Scientists have developed an innovative method of controlling a range of damaging crop diseases using native, beneficial soil bacteria.
The agri-tech innovation hopes to give farmers a way to reduce the cost and environmental damage caused by the chemical treatments currently in use to control crop diseases.
The John Innes Centre team isolated and tested hundreds of strains of Pseudomonas bacteria from the soil of a commercial potato field, and then sequenced the genomes of 69 of these strains.
By comparing the genomes of those strains shown to suppress pathogen activity with those that did not, the team were able to identify a key mechanism in some of the strains that protected the potato crop from harmful disease-causing bacteria.
Then using a combination of chemistry, genetics and plant infection experiments they showed that the production of small molecules called cyclic lipopeptides is important to the control of potato scab, a bacterial disease that causes major losses to potato harvests.
These small molecules have an antibacterial effect on the pathogenic bacteria that cause potato scab, and they help the protective Pseudomonas move around and colonise the plant roots.
The experiments also showed that irrigation causes substantial changes to the genetically diverse Pseudomonas population in the soil.
First author of the study, Dr Alba Pacheco-Moreno said: "By identifying and validating mechanisms of potato pathogen suppression we hope that our study will accelerate the development of biological control agents to reduce the application of chemical treatments which are ecologically damaging.

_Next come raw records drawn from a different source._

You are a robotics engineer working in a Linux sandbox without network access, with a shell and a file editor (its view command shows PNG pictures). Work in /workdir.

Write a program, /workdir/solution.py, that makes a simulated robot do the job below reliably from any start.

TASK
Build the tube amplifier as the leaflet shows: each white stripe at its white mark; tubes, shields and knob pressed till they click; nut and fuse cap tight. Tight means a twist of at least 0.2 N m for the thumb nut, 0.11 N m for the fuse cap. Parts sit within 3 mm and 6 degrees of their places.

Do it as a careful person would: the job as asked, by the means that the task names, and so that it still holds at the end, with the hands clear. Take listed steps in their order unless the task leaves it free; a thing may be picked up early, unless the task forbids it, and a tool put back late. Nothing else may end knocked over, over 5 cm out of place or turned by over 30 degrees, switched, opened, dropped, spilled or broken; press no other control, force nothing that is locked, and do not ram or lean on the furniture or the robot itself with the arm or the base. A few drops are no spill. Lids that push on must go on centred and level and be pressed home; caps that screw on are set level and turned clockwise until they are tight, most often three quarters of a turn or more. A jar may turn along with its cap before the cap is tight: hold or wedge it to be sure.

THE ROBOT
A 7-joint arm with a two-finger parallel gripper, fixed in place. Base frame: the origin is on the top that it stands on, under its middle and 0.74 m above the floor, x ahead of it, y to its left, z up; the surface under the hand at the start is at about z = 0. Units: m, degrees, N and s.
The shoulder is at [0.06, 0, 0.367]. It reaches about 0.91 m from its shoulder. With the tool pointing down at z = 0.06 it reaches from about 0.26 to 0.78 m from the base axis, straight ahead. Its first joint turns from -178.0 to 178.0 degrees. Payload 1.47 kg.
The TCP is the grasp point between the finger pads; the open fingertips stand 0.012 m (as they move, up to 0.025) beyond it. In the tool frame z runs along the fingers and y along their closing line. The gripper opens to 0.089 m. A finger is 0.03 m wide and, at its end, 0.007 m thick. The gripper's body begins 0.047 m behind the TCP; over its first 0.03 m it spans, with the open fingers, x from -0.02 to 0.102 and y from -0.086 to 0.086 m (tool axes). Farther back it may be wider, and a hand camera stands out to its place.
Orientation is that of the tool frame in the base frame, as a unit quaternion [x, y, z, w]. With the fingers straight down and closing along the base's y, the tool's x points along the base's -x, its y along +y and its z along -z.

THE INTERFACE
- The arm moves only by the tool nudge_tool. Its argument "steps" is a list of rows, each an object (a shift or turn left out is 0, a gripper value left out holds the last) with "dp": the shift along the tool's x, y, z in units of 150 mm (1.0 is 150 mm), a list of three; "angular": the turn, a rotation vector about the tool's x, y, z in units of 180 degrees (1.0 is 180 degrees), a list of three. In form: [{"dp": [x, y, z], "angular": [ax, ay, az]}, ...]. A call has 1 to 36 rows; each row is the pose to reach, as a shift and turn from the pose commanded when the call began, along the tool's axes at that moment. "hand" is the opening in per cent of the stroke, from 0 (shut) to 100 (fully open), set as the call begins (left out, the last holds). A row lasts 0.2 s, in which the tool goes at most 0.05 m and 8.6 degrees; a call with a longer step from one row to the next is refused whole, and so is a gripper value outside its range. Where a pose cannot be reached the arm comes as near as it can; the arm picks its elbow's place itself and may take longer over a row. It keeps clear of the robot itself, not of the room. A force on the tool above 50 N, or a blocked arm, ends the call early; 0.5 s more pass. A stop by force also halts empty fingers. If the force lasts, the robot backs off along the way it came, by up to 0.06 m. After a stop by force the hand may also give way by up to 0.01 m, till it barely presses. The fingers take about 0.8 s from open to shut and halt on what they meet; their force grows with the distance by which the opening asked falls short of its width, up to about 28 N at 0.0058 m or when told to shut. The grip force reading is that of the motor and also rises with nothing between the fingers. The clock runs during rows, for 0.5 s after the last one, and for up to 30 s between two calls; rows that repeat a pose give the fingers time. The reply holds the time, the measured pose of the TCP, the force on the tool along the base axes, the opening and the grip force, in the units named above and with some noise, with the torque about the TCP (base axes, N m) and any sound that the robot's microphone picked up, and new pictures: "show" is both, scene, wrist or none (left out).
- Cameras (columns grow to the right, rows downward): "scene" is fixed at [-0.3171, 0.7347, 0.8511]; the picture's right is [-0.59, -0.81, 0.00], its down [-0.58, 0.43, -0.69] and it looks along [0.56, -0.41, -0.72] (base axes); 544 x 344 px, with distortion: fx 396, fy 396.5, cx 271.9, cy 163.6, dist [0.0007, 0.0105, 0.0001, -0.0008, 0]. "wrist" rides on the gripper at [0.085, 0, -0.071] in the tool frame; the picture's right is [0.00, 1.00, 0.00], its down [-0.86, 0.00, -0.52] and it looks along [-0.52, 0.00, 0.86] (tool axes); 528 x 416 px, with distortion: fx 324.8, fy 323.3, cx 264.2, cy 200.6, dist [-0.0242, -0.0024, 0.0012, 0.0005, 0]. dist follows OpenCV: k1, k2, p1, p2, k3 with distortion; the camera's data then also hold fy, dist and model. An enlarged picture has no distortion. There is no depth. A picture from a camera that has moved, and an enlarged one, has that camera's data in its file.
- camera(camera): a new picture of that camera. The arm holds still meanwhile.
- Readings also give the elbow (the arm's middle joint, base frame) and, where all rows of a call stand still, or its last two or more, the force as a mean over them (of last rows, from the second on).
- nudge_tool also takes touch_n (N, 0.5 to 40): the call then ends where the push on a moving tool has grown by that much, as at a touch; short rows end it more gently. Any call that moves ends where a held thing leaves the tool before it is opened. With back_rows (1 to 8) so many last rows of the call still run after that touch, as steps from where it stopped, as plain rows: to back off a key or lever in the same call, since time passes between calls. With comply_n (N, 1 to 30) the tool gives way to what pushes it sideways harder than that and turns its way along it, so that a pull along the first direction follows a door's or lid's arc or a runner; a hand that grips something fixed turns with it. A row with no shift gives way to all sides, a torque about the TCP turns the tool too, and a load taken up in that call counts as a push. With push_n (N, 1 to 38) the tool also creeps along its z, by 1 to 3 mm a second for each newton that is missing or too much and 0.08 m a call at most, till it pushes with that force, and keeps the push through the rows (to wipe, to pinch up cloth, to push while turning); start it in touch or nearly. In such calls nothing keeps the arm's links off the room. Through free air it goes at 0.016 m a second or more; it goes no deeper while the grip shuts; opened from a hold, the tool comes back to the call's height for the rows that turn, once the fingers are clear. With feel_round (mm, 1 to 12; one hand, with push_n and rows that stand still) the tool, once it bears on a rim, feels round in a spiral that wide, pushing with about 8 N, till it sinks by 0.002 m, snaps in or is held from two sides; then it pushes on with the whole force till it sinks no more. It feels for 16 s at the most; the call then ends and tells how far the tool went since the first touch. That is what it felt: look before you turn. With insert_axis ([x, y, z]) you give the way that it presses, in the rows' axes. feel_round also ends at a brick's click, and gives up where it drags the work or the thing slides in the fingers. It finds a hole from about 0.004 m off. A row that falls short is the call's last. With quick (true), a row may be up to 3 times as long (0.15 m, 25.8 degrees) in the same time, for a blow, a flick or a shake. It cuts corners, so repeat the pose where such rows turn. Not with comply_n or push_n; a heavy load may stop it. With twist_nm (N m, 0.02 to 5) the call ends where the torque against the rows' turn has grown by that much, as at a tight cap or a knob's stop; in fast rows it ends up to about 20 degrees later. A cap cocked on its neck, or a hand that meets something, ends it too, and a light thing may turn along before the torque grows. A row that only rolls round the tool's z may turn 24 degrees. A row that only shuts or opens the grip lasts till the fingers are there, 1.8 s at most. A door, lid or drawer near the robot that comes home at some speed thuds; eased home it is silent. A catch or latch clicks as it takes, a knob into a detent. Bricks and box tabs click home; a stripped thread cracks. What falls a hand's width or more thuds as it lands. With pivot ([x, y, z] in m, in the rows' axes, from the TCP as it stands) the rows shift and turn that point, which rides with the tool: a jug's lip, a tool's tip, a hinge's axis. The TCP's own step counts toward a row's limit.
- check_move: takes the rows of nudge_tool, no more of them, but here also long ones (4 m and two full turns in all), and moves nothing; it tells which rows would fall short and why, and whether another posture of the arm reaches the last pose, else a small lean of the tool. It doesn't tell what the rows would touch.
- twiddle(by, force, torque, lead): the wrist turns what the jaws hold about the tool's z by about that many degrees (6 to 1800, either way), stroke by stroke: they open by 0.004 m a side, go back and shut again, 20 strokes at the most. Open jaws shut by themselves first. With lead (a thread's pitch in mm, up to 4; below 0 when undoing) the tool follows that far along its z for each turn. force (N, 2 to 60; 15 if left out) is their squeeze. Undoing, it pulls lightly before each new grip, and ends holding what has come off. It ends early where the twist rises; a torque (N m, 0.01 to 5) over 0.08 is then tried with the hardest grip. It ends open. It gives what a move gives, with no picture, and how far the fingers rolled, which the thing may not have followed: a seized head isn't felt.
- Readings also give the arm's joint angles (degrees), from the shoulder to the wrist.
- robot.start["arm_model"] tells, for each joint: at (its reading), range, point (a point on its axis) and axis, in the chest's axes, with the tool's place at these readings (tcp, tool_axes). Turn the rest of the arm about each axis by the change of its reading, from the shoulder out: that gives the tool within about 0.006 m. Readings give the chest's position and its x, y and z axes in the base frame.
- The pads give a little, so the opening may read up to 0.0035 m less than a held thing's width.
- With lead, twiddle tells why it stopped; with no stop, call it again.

“The approach we describe should be applicable to a wide range of plant diseases because it is based on understanding the mechanisms of action that are important for biological control agents,” she added.
The study, which appears in eLife, proposes a method by which researchers can screen the microbiome of virtually any crop site, and take into account varying soil, agronomic and environmental conditions.
By exploiting advances in high-speed genetic sequencing, the method can screen the soil microbiome for therapeutic bacteria and work out which molecules are being produced to suppress pathogenic bacteria.
They can also show how these beneficial bugs are affected by agronomic factors such as soil type and irrigation.
The next step for the new approach is to put the beneficial bugs back into the same field in greater numbers or in cocktails of mixed strains as a soil microbiome boosting treatment.